We describe here eight novel Null mutations in the coding regions of the SERPINA1 gene. Three (Q0_brescia, Q0_torino and Q0_cosenza) are nonsense mutations, the others (Q0_cork, Q0_perugia, Q0_pordenone, Q0_lampedusa and Q0_dublin) are frameshift mutations caused by deletion of one or two nucleotides.

It is worth noting most of the new mutations reported in this study occur close to other mutations, supporting the concept of mutational hot spots in the SERPINA1 gene [40]. In fact, Q0_brescia occurs in a portion of 27 nucleotides (nine amino acids) in exon III of the gene, where it is possible to find a conspicuous number of other mutations: P_lowell /P_duarte/Y_barcelona at codon 256, Q0_cairo and M_pisa [46] at codon 259, T/S at codon 264, and the normal variant L_frankfurt at codon 255. Q0_pordenone lies in another region of 27 nucleotides together with other Null (Q0_hongkong, Q0_{new hope}) and normal (P_lyon, P_saltlake,) mutations. Q0_lampedusa occurs in the region of 21 nucleotides where, in addition to Z, other deficient (King, W_bethesda) and normal (E_tokyo, P_st.albans) mutations lie. Lastly, Q0_dublin is only one nucleotide from M_heerlen and M_wurzburg mutations and two nucleotides from E_taurisano [46] deficient alleles.

While Null mutations are extremely rare, the recurrence of Q0_pordenone and Q0_brescia in certain localized areas, without evidence of consanguinity, may indicate a relatively high prevalence of each Null allele in these geographic regions.

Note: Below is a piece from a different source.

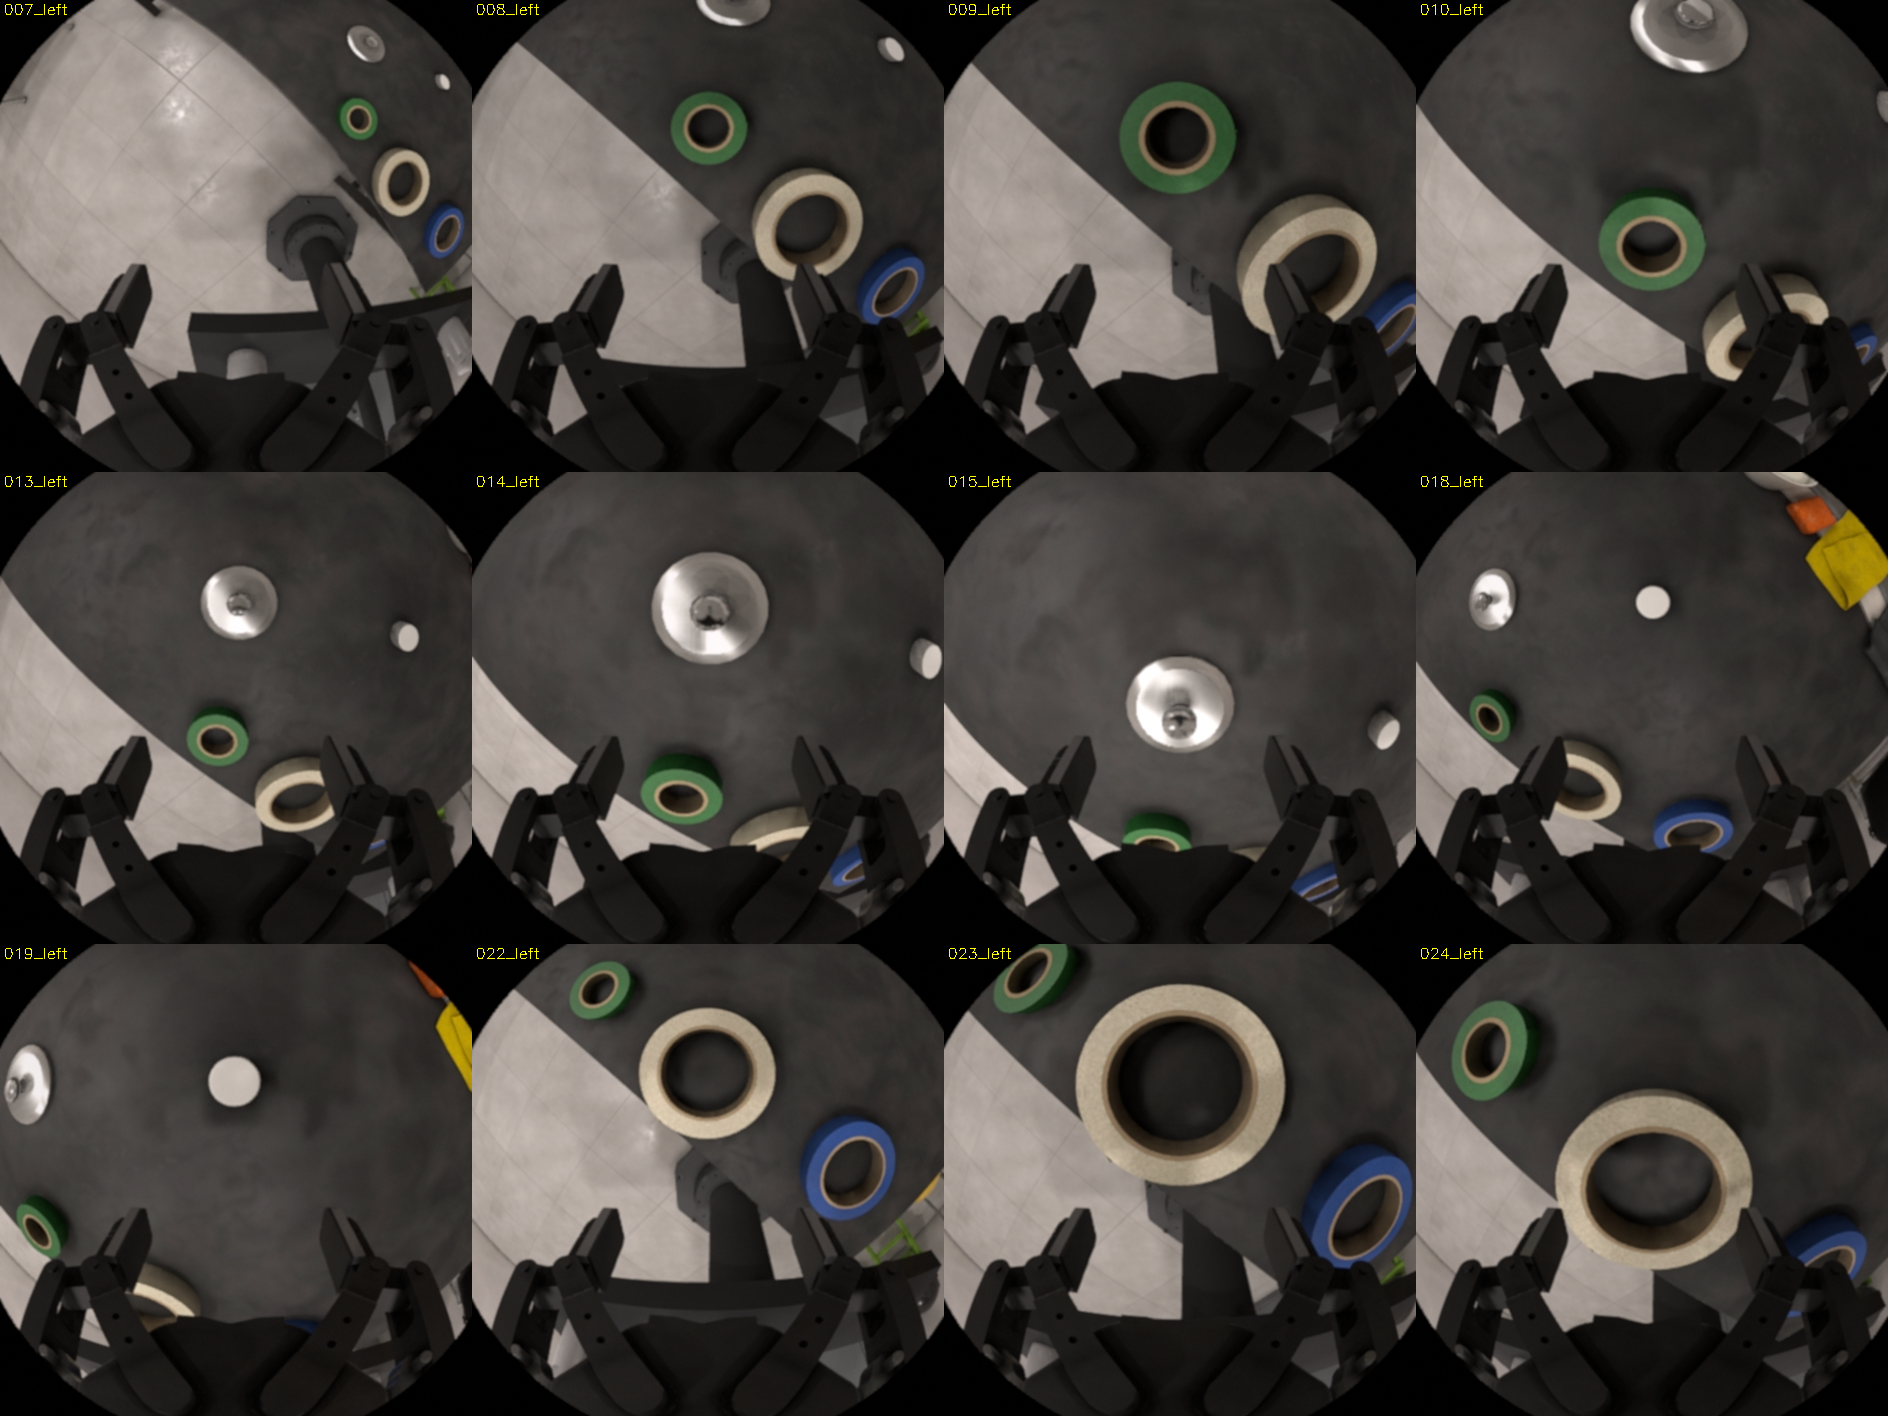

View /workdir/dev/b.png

Although a discussion of the clinical characteristics of the Null-bearing subjects presented herein is not the main purpose of this study, we can draw some interesting conclusions. Subjects with Null mutations should be considered a subgroup at particularly high risk of emphysema within the spectrum of AATD [19]. In support of this, we report three probands homozygous for Null alleles, with early onset lung disease, despite absent or modest smoking history. Interestingly, the clinical importance of Null heterozygosity has never been investigated. Here we report evidence of the recurrence of lung symptoms (dyspnoea, cough) and lung diseases (emphysema, asthma, chronic bronchitis) in M/Null subjects, over 45 years of age, irrespective of their smoking habit (Table 2).